Pour être efficace et fructueuse, une rencontre d’affaires ne se limite pas à l’événement lui-même. Logique? Certes – mais on ne le précise jamais assez.

Il faut projeter l’événement, chaque rencontre, dans une histoire, un contexte.

Prenez un livre. On ne lit pas simplement un livre. On en entend parler, on se renseigne à son sujet ; puis c’est l’acte d’achat (éclairé). Ensuite, seulement, on le lit. Et lorsqu’on a aimé un livre, on le conseille, on l’offre, on le prête (et souvent on ne le revoit jamais).

Un chargé de projet parlera de l’approche globale d’une problématique. Nous préférons considérer un événement comme une expérience, avec un avant, un pendant et un après.

Intéressons-nous cette semaine à l’avant, la préparation à un événement ou une rencontre d’affaires.

Disons d’emblée : il n’y a pas de mauvaise méthode pour aborder un 5 à 7 – ou tout autre événement. On peut parfaitement décider de s’y rendre simplement armé de ses cartes d’affaires et d’un état d’esprit positif. Appelons ça la technique Forrest Gump.

Toutefois, quelques astuces et un peu de pratique peuvent vous permettre de partir avec une bonne longueur d’avance pour qualifier votre expérience – et, tant qu’à faire, celle des autres.

 

Cibler les événements pertinents pour votre projet

Un ingénieur civil trouvera peut-être son bonheur dans un 5 à 7 dédié aux nanotechnologies. Mais il aura plus de chances de partager ses idées lors d’un colloque sur les nouveaux matériaux de la construction. Cela vous paraît évident? Pensez à tous les événements généralistes, simplement estampillés 5 à 7. Très bien. Pensez maintenant à un événement thématique ou sectoriel qui s’incrit dans votre projet et est susceptibles de répondre à vos objectifs. Encore mieux.
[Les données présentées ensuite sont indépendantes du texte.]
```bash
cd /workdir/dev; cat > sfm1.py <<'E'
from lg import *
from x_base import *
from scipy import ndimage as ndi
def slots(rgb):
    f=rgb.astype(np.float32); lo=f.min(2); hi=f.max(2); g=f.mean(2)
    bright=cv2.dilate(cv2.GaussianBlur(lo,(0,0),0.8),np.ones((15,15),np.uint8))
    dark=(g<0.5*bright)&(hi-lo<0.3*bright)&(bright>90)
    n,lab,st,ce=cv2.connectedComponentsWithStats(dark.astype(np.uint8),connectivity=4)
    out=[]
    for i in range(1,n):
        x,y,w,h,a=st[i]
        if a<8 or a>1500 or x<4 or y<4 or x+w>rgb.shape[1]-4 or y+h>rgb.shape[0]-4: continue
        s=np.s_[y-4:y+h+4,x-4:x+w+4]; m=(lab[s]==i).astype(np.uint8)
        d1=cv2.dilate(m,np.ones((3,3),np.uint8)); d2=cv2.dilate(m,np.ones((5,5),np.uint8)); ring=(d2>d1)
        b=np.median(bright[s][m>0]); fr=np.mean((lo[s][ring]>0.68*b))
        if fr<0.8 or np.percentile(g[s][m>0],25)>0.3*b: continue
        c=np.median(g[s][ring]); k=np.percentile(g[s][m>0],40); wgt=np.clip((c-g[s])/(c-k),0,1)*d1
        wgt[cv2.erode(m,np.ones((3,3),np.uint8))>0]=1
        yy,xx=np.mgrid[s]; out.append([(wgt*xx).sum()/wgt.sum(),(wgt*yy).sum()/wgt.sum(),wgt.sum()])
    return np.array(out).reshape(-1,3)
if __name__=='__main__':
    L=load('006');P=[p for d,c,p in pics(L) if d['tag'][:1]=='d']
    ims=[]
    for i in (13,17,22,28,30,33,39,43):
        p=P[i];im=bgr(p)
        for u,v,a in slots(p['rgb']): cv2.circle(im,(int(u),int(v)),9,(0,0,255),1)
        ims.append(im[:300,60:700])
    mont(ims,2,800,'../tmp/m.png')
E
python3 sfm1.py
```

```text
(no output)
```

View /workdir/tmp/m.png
La première chose à faire lorsqu’on détecte un événement d’affaires, c’est de mener sa propre enquête – particulièrement s’il n’est dirigé vers aucun secteur d’activité ou aucune thématique particulière. Voici quelques pistes à envisager :

  • qui est l’organisateur?
  • quels événements a-t-il initié par le passé et à quelle fréquence?
  • quelle est sa réputation / la réputation de ses événements?
  • où / dans quel cadre l’événement a-t-il lieu?
  • contacter l’organisateur peut s’avérer riche en information.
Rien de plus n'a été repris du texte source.